### Abstract

How many different classes of partially distinguishable landmarks are needed to ensure that a robot can always see a landmark without simultaneously seeing two of the same class? To study this, we introduce the chromatic art gallery problem. A guard set S ⊂ P is a set of points in a polygon P such that for all p ∈ P, there exists an s ∈ S such that s and p are mutually visible. Suppose that two members of a finite guard set S ⊂ P must be given different colors if their visible regions overlap.
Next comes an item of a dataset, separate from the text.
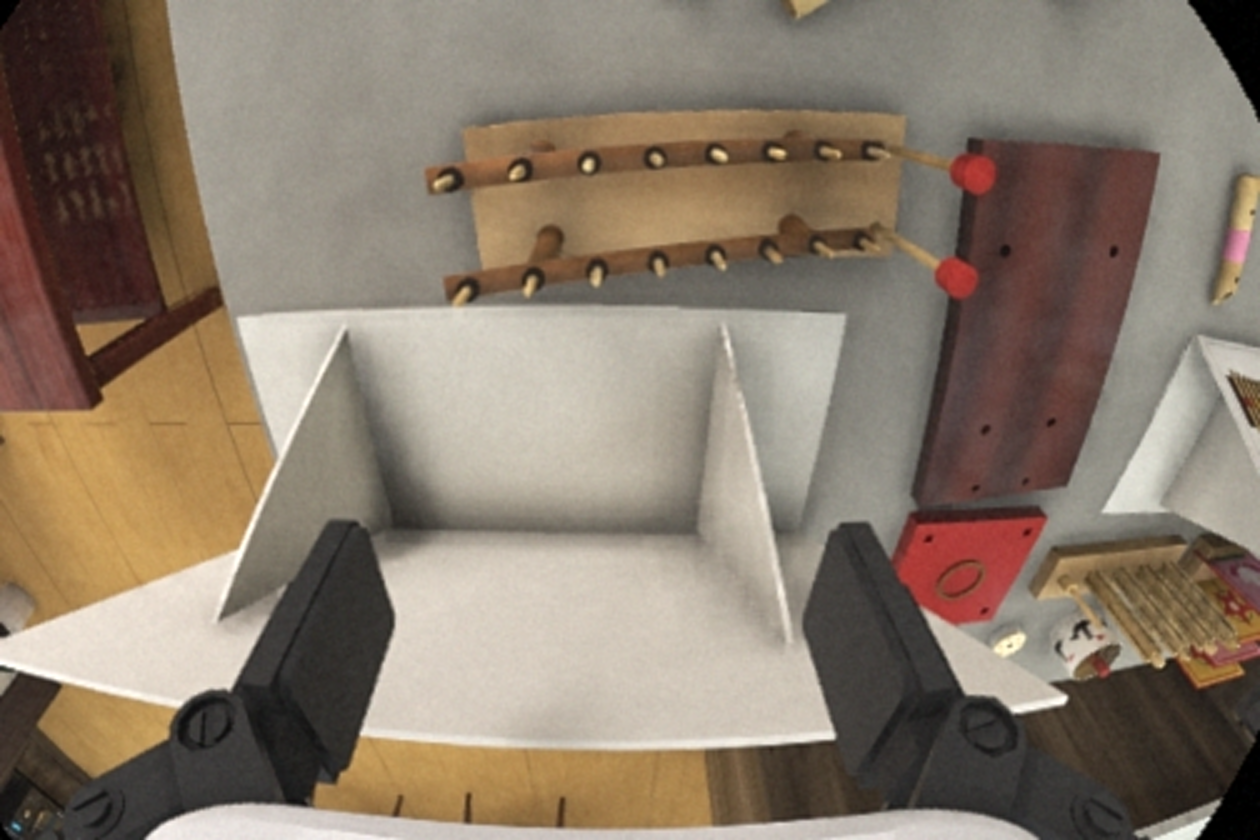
What is the minimum number of colors required to color any guard set (not necessarily a minimal guard set) of a polygon P? We call this number, χG(P), the chromatic guard number of P. We believe this problem has never been examined before, and it has potential applications to robotics, surveillance, sensor networks, and other areas. We show that for any spiral polygon Pspi, χG(Pspi) ≤ 2, and for any staircase polygon (strictly monotone orthogonal polygon) Psta, χG(Psta) ≤ 3. For lower bounds, we construct a polygon with 4k vertices that requires k colors. We also show that for any positive integer k, there exists a monotone polygon Mk with 3k2 vertices such that χG(Mk) ≥ k, and for any odd integer k, there exists an orthogonal polygon Rk with 4k2 + 10k + 10 vertices such that χG(Rk) ≥ k.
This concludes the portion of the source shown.